Address all correspondence and requests for reprints to: Taneli Raivio, M.D., Ph.D., Biomedicum Helsinki, Institute of Biomedicine/Physiology, P.O. Box 63 (Haartmaninkatu 8), FIN-00014 University of Helsinki, Finland. E-mail: . taneli.raivio{at}helsinki.fi

Abstract

We have developed a mammalian cell (COS-1) bioassay, which measures glucocorticoid bioactivity (GBA) directly from a small amount of human serum. The assay is based on the expression of human glucocorticoid receptor (GR) together with a coactivator protein and reporter plasmid containing GR response elements upstream of the luciferase gene. Ten microliters of human serum, in duplicate, are added directly to the cell culture medium, and GBA is derived from reporter gene activity. The assay differentiates between biopotencies of synthetic steroids, and importantly, mifepristone (RU486) is able to block glucocorticoid-induced response. The assay is sensitive (<15.6 nM cortisol in fetal calf serum) and precise, with the within- and between-assay coefficients of variation less than 8% and 10%, respectively.
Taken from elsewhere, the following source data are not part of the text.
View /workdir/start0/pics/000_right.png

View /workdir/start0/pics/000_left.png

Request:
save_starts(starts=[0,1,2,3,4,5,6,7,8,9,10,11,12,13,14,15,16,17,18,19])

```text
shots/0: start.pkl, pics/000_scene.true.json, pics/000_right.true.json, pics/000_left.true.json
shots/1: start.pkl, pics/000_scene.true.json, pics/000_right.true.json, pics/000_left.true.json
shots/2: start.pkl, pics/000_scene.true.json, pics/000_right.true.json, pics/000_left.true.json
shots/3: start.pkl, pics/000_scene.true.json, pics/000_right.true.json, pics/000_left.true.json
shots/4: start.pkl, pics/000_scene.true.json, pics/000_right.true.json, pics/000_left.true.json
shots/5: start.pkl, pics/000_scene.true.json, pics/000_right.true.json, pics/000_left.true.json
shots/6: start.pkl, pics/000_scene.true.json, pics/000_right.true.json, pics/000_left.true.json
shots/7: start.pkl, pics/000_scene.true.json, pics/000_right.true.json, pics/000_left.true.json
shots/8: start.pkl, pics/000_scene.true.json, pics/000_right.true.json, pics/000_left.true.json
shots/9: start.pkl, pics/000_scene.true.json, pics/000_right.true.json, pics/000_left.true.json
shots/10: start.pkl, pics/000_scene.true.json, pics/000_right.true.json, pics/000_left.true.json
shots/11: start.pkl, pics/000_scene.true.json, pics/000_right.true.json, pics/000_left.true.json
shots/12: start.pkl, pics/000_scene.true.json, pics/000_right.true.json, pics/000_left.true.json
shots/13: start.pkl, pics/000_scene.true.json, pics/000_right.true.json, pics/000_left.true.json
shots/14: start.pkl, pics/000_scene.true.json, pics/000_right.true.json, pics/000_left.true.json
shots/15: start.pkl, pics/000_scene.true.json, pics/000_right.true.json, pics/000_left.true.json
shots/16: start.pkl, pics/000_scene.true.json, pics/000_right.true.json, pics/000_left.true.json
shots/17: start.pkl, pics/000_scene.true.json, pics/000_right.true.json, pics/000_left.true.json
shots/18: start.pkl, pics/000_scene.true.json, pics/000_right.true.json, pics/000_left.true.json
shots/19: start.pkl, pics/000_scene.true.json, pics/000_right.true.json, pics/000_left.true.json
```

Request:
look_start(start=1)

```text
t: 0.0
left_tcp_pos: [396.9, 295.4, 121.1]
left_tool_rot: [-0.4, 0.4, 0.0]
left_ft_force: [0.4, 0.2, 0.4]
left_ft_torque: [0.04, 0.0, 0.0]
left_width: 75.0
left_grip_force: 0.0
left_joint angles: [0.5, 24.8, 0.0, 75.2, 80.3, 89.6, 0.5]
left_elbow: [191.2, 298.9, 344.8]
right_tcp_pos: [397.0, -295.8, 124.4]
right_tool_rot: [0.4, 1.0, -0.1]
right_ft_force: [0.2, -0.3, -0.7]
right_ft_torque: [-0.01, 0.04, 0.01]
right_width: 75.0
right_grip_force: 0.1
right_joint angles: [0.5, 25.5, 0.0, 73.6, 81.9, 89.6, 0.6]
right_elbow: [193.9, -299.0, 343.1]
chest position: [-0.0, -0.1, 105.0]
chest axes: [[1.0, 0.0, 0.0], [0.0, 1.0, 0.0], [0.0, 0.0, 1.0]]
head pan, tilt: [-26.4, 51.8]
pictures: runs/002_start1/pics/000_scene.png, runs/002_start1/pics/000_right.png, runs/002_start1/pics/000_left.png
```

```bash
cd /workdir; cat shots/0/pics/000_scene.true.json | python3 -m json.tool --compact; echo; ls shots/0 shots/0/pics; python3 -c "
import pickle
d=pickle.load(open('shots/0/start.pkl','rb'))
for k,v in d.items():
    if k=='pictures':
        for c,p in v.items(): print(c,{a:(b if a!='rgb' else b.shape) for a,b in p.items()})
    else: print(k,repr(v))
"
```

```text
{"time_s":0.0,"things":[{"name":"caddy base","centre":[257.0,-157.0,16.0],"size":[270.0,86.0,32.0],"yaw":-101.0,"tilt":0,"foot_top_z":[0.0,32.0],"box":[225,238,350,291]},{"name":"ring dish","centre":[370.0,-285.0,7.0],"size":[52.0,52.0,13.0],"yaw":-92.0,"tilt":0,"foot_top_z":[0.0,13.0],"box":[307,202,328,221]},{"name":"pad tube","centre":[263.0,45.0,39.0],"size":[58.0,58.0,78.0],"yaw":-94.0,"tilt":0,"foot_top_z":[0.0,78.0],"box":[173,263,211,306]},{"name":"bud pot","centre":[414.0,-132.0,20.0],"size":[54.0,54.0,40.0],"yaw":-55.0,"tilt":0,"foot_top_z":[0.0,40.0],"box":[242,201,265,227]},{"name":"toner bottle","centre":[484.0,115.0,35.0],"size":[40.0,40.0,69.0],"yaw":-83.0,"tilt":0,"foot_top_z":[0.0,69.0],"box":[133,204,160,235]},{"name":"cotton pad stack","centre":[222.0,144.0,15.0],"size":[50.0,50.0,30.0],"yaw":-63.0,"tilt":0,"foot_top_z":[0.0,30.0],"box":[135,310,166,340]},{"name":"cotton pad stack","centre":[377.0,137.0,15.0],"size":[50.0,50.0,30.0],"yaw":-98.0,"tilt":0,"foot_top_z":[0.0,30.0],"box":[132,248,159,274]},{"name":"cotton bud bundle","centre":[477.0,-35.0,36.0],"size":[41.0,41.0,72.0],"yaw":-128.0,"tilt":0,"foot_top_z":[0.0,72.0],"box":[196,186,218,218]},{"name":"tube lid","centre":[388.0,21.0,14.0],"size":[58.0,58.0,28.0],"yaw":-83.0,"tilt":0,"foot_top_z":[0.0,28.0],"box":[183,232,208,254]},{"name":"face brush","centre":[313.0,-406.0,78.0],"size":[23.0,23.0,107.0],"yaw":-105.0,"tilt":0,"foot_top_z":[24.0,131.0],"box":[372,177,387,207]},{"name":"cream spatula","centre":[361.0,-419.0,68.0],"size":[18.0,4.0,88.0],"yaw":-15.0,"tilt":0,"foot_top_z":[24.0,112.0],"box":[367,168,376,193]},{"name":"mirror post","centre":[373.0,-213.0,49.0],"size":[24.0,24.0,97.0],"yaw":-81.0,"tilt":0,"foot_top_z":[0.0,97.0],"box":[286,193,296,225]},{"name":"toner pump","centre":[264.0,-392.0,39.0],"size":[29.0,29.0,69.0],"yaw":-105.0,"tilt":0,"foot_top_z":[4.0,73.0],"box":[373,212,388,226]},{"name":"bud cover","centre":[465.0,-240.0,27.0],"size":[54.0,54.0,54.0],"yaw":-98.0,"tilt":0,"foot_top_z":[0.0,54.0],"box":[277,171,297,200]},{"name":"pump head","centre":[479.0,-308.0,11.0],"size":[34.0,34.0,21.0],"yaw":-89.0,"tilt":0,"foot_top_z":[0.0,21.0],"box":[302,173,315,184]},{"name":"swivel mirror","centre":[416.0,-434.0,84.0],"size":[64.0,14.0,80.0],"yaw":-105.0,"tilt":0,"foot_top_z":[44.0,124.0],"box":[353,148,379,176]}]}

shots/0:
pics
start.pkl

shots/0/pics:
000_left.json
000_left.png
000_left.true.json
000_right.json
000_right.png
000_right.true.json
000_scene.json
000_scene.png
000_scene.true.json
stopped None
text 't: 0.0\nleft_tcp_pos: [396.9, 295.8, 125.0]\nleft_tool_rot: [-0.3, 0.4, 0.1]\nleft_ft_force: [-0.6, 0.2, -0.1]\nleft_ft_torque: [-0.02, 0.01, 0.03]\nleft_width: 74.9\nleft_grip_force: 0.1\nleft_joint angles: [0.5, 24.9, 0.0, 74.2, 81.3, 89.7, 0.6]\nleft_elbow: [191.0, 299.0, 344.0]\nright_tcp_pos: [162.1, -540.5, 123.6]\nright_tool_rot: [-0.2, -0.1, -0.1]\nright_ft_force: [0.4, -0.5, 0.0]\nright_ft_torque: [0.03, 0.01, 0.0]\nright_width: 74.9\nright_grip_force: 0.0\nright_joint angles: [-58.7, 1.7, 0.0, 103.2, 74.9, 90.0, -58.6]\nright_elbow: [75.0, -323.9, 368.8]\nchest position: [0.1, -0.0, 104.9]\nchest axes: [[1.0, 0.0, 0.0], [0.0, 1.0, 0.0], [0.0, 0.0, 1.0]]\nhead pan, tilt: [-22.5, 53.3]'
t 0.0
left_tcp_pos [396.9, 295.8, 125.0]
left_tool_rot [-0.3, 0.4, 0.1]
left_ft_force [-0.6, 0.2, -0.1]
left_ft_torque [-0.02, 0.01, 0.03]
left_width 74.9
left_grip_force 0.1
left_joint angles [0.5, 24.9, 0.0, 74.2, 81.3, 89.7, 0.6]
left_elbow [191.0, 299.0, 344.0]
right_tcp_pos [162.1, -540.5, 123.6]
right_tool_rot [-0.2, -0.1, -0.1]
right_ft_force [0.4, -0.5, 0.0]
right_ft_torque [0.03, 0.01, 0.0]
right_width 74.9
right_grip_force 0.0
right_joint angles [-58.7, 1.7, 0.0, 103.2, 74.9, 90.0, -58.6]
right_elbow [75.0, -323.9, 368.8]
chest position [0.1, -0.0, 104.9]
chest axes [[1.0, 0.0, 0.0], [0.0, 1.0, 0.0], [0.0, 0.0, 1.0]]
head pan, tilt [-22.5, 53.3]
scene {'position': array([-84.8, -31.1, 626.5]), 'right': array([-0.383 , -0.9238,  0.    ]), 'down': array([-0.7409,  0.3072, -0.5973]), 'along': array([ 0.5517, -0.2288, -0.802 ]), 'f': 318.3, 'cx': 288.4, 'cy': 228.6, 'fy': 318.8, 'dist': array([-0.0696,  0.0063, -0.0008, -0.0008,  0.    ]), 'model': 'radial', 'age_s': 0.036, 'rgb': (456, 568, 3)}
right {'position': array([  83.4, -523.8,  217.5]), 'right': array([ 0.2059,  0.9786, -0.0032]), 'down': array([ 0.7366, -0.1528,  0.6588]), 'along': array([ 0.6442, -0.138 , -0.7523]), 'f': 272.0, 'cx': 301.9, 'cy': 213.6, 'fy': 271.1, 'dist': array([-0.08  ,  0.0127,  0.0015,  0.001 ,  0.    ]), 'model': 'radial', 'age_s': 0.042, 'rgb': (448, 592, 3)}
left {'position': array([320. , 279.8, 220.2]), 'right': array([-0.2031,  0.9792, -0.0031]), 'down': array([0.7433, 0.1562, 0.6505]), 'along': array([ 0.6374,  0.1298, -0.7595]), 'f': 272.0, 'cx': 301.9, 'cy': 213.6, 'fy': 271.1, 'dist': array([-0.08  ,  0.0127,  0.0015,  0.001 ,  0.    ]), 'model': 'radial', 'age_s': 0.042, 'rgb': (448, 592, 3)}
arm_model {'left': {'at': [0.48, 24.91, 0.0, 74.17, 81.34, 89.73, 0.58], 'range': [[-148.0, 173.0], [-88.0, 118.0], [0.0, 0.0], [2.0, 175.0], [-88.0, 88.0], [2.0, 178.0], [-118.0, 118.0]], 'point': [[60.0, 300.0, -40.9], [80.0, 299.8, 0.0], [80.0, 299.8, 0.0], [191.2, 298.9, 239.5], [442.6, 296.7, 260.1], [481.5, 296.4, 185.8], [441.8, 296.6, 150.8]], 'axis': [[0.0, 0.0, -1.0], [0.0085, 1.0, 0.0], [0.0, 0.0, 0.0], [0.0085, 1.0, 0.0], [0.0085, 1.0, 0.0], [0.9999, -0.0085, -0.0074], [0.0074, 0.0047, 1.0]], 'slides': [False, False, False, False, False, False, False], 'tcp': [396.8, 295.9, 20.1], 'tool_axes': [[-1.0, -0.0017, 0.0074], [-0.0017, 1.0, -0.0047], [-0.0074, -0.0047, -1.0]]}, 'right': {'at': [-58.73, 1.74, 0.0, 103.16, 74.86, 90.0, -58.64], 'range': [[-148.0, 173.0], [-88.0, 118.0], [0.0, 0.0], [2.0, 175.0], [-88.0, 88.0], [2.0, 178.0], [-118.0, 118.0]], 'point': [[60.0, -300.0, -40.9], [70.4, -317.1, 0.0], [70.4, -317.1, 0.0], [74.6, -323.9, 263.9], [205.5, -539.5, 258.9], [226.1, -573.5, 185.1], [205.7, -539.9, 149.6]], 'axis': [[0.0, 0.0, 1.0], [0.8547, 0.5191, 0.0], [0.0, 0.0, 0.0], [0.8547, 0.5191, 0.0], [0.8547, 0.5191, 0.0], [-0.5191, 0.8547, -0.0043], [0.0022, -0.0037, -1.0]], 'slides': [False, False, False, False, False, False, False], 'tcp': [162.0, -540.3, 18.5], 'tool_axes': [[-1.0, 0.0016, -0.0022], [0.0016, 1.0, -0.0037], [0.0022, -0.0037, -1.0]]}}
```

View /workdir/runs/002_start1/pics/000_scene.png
We measured serum GBA (bioassay) and cortisol (RIA) levels in 34 asthmatic children (age range, 5.7–14.2 yr) at baseline and after treatment with either inhaled budesonide (800 µg/d, n = 14), fluticasone propionate (500 µg/d, n = 14), or cromones (control group, n = 6). Pretreatment serum GBA and cortisol levels correlated strongly (r = 0.90, P < 0.0001, n = 34). Two months of treatment with inhaled budesonide resulted in excess GBA in circulation, which was not attributable to endogenous cortisol (P < 0.001). In the fluticasone propionate group, the presence of serum excess GBA was at the borderline of statistical significance (P < 0.08) after 2 months of inhalation therapy, and no excess GBA was detected in the cromone group. In conclusion, our bioassay enables measurement of mammalian cell response to bioactive glucocorticoids in circulation and provides a novel means to investigate patients receiving drugs acting through the GR.